O oficial declarou, à mídia internacional, que o barco partiu deNeufchâtel-Hardelot, litoral norte da França, durante a madrugada de domingo, mas “o motor não pegou” e o barco ficou à deriva. Um total de 17 pessoas foram resgatadas no mar e levadas para o porto de Boulogne-sur-Mer.
Dados do Ministério do Interior do Reino Unido mostram que 325 migrantes chegaram ao país em seis barcos no sábado.
O grupo Utopia 56 atribuiu as causas da tragédia às políticas “repressivas” dos governos francês e britânico. “Políticas repressivas na fronteira franco-britânica estão matando”, declarou o grupo em publicação no X. “Essas vidas perdidas são resultado de escolhas políticas.” “É urgente pôr fim a essa situação mortal: abram as fronteiras, estabeleçam rotas seguras de passagem e fretem balsas.”
Desde o início de abril, ao menos seis migrantes morreram em tentativas de travessia pelo Canal da Mancha, incluindo casos nas regiões de Gravelines e Equihen-Plage. Em 2025, foram registradas pelo menos 29 mortes no mar na área.

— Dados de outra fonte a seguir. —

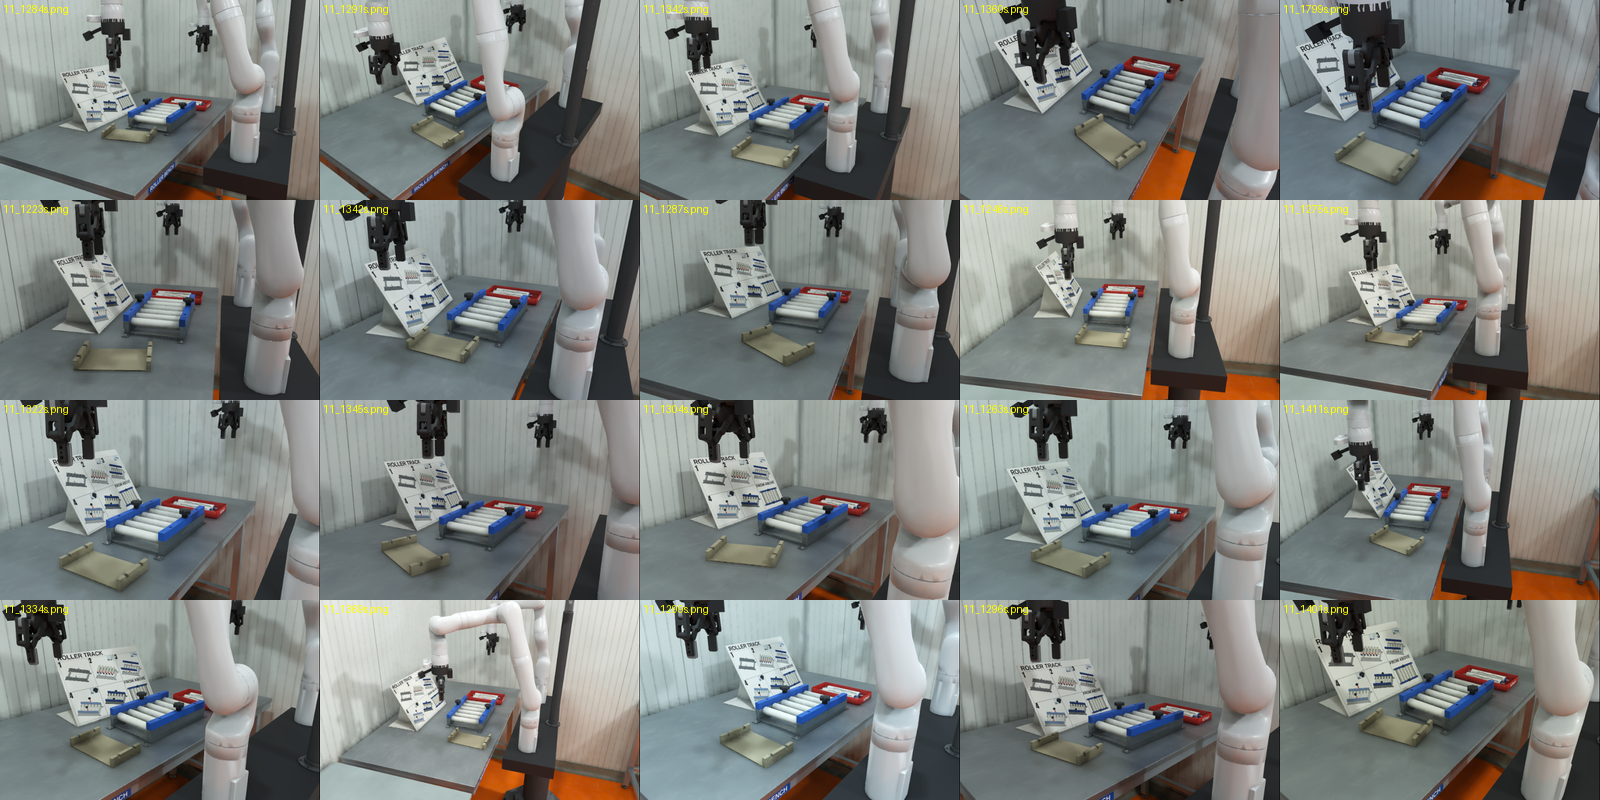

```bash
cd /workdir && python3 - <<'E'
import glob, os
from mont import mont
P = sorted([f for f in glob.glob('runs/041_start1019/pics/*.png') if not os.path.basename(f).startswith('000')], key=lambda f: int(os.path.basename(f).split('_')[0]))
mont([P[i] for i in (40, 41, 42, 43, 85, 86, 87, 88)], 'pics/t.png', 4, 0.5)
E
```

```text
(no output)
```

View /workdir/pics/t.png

Migrantes tentam atravessar o Canal da Mancha em um barco de contrabandistas ao largo da costa de Gravelines, no norte da França, em 14 de abril de 2026
SAMEER AL-DOUMY / AFP
No mês passado, França e Reino Unido firmaram um acordo de três anos para conter a imigração irregular, com previsão de aumento de mais de 50% no efetivo policial francês na costa, chegando a 1.400 agentes até 2029.
Apesar disso, autoridades apontam queda nas chegadas em 2026. Em 2025, 41.472 pessoas cruzaram ilegalmente o canal em pequenas embarcações, o segundo maior número desde 2018.